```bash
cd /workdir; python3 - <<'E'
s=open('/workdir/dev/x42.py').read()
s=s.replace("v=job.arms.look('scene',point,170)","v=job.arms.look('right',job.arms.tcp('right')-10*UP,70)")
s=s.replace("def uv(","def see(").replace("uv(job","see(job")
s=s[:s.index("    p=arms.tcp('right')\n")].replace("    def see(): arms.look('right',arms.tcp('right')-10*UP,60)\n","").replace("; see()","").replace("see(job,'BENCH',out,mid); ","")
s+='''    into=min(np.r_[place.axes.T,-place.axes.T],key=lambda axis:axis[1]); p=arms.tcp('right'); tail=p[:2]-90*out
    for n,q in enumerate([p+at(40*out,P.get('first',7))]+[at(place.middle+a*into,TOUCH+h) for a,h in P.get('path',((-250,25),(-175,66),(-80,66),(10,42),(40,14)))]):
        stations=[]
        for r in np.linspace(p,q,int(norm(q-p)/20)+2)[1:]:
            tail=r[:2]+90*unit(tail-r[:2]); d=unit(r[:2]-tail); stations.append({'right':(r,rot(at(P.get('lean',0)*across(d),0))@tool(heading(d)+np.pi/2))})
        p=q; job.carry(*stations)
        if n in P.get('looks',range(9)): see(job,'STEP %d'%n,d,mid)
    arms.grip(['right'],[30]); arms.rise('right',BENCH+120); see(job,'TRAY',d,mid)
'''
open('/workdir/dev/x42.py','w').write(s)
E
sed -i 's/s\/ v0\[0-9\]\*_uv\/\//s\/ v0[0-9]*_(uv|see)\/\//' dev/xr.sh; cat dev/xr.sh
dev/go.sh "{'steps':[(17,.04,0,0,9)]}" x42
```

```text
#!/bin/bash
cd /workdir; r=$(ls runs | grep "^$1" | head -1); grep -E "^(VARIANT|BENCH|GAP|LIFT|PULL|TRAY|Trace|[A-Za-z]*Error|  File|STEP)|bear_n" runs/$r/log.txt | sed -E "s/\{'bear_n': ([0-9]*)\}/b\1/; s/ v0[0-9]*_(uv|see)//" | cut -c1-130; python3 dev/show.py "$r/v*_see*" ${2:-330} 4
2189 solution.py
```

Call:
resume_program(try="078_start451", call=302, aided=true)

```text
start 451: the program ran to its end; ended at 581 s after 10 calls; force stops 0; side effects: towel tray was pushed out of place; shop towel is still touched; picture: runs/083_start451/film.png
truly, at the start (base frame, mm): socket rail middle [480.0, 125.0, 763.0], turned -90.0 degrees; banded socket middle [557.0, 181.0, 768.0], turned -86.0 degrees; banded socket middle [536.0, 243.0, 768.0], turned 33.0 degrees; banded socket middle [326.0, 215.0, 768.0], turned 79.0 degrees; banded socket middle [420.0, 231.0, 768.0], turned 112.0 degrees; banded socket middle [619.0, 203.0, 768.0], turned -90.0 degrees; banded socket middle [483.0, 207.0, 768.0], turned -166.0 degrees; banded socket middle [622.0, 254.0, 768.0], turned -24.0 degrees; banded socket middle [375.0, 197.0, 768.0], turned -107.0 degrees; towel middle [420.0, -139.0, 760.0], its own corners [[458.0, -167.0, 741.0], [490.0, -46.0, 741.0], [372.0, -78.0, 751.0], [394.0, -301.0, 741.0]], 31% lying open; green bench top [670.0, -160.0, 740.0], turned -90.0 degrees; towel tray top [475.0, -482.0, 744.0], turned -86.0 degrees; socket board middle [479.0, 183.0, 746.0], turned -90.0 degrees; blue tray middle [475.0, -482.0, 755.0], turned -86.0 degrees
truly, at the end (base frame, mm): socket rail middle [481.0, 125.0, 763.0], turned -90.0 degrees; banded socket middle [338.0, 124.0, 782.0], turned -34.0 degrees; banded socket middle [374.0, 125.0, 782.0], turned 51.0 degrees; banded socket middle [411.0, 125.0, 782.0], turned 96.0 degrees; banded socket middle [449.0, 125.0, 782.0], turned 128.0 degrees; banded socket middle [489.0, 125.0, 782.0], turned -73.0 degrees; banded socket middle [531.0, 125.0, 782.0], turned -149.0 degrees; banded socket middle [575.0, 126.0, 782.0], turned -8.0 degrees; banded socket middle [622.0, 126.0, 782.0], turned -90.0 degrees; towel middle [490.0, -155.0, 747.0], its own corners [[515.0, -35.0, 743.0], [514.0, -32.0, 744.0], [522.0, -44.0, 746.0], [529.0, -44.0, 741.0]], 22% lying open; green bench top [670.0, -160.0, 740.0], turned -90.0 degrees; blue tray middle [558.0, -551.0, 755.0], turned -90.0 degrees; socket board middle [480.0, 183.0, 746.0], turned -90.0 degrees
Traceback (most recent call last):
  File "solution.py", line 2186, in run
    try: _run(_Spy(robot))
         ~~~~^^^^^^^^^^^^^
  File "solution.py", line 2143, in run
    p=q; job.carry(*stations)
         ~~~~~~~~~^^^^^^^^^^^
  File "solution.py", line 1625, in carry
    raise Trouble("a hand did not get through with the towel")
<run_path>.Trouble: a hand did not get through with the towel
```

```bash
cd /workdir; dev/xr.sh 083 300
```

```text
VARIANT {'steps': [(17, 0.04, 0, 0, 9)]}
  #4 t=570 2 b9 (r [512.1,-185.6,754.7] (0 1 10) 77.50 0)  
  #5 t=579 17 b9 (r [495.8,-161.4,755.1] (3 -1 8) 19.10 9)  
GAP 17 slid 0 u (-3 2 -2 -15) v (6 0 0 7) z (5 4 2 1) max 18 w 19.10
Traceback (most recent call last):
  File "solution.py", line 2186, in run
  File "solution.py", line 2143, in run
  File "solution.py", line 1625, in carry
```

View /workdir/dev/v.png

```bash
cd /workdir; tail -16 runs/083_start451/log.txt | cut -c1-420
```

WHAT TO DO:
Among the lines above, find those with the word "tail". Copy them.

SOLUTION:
s+='''    into=min(np.r_[place.axes.T,-place.axes.T],key=lambda axis:axis[1]); p=arms.tcp('right'); tail=p[:2]-90*out
            tail=r[:2]+90*unit(tail-r[:2]); d=unit(r[:2]-tail); stations.append({'right':(r,rot(at(P.get('lean',0)*across(d),0))@tool(heading(d)+np.pi/2))})
cd /workdir; tail -16 runs/083_start451/log.txt | cut -c1-420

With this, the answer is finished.